THE SPECTATOR 19.3.2011
‘被害の甚大さにもかかわらず、日本から見えてくるものは絶望ではなく、驚異的な平静さである’‘津波被害を受けた日本の人々より、原発問題に関心を寄せる諸外国の方がヒステリックな反応を示している’

THE ECONOMIST 19.3.2011
‘(日本人は)驚くほどたくましい’‘日本人の本災害における反応に対して世界から尊敬の目が向けられることで、日本がこれまで最も必要としていた自信を回復させるかもしれない’
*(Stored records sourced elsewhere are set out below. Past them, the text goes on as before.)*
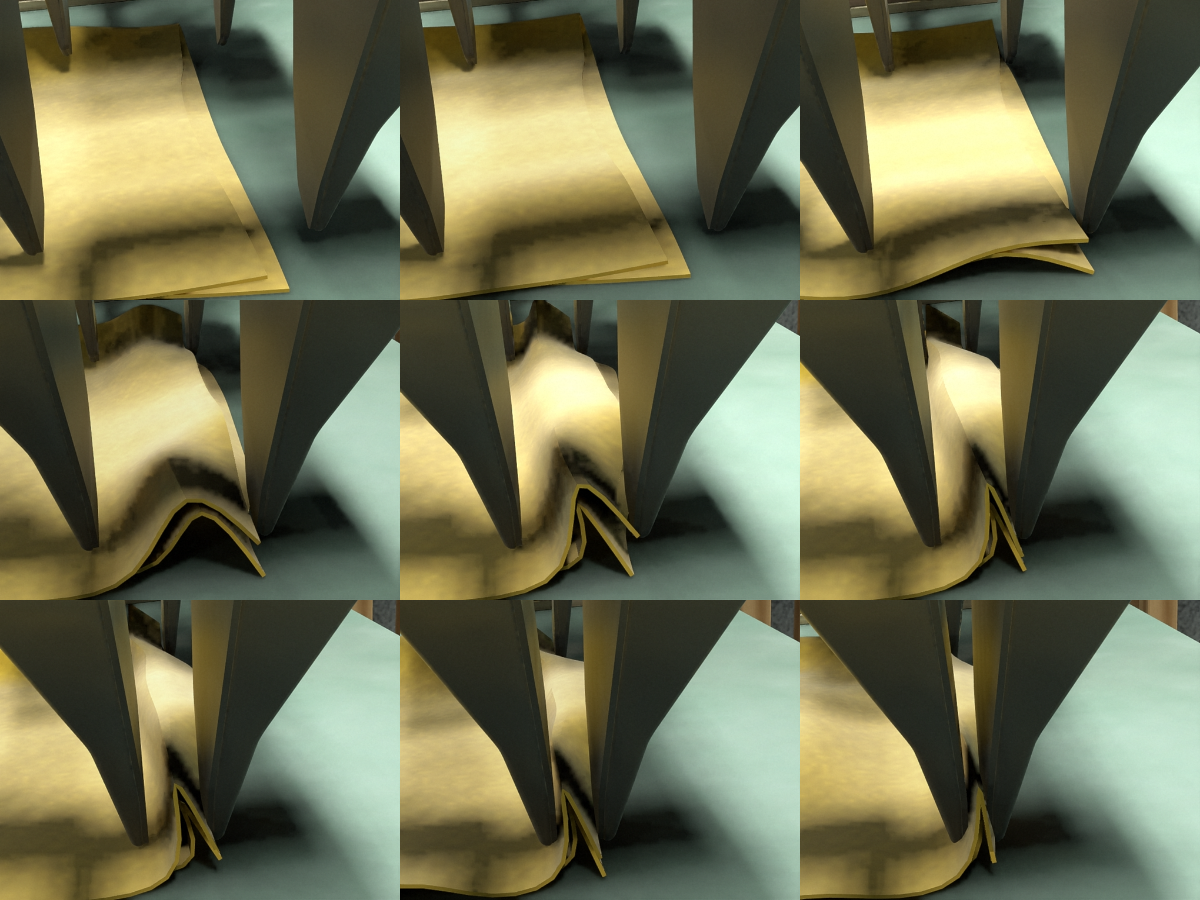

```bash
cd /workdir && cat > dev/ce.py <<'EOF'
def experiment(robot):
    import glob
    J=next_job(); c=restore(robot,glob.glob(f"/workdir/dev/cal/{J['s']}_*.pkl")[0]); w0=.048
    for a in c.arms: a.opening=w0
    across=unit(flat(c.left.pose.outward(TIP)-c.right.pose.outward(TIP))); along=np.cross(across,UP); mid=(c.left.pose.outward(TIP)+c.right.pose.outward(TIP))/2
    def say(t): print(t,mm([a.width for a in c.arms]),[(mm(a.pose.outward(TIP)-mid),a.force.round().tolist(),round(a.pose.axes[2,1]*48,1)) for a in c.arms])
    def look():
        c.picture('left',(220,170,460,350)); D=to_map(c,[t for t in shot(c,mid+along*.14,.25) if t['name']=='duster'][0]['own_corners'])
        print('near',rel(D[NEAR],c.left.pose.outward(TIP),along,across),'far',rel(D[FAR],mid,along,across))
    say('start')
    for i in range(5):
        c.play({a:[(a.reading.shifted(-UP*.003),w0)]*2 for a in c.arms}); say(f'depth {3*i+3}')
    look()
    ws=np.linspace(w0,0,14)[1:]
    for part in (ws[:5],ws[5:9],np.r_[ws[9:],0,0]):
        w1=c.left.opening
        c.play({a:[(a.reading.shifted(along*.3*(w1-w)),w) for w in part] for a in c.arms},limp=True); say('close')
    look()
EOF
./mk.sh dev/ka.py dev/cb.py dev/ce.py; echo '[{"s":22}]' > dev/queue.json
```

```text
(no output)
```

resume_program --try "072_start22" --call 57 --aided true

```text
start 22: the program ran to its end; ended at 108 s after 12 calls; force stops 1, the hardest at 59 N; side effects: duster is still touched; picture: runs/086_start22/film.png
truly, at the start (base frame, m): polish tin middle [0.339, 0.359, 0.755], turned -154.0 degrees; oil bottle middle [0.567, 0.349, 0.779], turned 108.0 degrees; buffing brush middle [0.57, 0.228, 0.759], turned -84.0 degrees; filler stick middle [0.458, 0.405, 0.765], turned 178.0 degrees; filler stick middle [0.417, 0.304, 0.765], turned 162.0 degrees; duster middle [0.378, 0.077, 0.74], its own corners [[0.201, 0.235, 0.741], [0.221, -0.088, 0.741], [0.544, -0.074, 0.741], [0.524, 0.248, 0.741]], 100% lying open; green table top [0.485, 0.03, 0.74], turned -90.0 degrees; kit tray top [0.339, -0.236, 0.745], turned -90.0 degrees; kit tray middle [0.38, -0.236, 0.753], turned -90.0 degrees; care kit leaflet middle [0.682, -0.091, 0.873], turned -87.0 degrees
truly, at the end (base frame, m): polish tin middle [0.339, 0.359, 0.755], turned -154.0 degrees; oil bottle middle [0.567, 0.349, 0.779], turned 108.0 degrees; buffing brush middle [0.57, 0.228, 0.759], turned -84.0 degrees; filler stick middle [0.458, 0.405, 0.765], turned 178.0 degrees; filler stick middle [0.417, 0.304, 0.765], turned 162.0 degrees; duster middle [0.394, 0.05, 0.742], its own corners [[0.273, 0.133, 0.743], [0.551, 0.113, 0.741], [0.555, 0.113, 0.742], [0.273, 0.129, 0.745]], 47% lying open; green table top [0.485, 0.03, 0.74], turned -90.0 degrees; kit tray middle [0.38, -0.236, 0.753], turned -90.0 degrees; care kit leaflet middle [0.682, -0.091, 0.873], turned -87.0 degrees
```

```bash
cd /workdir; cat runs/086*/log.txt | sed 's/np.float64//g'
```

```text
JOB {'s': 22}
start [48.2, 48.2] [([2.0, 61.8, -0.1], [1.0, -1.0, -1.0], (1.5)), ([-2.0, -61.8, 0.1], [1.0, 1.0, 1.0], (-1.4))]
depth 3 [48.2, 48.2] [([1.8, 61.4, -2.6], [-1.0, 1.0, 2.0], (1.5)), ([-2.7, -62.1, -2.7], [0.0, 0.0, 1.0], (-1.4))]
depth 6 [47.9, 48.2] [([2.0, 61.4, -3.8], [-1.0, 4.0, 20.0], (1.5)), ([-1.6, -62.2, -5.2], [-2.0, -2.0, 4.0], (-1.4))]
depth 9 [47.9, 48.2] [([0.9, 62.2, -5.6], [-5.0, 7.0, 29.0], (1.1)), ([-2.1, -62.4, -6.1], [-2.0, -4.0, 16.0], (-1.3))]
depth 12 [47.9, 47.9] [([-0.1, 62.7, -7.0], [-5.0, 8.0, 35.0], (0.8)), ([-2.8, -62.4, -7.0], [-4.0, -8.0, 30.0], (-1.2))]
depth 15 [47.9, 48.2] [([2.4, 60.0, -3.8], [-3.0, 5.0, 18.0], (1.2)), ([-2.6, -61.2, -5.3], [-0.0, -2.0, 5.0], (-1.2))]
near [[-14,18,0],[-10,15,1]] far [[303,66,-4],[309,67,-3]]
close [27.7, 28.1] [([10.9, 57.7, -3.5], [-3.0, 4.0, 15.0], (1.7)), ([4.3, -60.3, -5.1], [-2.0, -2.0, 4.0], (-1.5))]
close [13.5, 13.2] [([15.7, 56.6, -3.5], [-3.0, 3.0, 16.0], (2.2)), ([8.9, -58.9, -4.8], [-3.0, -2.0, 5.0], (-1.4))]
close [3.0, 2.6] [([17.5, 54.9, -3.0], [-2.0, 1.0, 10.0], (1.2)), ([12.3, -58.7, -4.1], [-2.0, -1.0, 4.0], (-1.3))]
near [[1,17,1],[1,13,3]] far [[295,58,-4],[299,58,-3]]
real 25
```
THE INDEPENDENT 16.3.2011/13.3.2011
‘根性’(漢字一面表紙)
‘がんばれ、日本。がんばれ、東北。’(日本語で表紙面表示)

DAILY MIRROR 18.3.2011
‘日本、みなさんは一人じゃない’(日本語で表紙面表示)

THE SUN 12.3.2011
‘幸運である私たちは、お見舞いの言葉を送る以上のことを、日本に対して提供するべきだ’

THE DAILY TELEGRAPH 14.3.2011
‘(これまでの日英関係では色々あったが)これらの歴史をどのように見ようとも、日本に対するあらゆる助けが求められていることは間違いない’

THE TIMES 14.3.2011
‘困難なときこそ団結するのが日本社会である。日本の政治家たちは、日本の友人たちの協力を得るのに十分なだけの決断力と慈愛を見せた’

他多数、THE OBSERVER,THE METRO,DAILY MAIL,THE WEEK,NEW STATESMAN...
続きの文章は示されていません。